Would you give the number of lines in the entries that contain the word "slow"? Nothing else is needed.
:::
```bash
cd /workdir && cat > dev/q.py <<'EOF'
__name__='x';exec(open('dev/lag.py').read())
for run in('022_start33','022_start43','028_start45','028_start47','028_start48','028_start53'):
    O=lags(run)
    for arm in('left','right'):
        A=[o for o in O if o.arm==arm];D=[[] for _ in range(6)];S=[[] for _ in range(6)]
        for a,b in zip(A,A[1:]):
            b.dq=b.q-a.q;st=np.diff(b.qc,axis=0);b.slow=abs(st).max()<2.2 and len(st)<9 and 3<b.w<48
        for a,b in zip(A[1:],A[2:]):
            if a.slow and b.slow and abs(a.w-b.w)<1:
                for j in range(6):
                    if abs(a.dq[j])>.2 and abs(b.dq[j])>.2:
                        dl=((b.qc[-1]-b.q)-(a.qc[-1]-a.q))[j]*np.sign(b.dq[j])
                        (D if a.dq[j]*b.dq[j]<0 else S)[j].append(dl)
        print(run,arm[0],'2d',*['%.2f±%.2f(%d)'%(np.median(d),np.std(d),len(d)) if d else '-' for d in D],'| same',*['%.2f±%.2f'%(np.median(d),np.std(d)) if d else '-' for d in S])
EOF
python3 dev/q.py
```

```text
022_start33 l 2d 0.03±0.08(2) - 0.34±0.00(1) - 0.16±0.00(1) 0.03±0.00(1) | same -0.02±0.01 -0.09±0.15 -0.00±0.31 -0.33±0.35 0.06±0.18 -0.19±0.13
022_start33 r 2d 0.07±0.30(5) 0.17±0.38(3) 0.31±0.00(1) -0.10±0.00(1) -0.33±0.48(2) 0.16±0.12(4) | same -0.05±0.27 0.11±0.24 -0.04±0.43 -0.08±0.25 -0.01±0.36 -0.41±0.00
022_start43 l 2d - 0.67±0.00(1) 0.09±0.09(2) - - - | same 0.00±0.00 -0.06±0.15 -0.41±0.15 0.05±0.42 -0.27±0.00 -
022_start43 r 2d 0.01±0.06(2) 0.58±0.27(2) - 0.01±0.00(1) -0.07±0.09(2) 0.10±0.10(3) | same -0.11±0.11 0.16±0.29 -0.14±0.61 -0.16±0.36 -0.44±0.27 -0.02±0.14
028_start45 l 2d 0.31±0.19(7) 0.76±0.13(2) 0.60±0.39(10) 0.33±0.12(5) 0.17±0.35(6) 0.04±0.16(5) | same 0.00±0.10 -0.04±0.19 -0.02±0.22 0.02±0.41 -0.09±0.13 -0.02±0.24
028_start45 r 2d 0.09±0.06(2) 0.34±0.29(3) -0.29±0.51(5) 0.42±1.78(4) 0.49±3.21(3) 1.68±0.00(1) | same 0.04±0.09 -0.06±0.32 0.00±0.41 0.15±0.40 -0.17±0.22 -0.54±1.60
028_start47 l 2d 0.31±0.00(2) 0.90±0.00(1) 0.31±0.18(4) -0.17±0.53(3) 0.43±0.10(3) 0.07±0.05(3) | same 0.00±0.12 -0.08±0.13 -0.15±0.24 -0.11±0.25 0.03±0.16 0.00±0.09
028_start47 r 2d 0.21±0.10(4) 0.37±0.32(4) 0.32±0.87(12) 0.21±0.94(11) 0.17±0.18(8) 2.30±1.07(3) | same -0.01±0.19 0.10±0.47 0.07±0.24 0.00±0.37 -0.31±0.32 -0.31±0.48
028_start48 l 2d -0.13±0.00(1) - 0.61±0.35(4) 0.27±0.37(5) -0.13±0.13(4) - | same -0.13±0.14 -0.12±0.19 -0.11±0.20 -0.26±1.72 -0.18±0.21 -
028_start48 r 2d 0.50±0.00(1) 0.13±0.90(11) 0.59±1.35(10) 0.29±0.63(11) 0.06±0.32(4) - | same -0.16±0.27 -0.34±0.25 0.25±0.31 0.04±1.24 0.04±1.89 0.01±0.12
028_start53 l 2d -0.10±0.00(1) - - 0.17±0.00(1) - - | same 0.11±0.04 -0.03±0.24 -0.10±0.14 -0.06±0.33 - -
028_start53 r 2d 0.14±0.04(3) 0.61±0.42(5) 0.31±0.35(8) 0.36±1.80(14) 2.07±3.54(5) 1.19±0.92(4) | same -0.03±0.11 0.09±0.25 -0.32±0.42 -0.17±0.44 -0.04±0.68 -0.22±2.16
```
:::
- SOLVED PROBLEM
2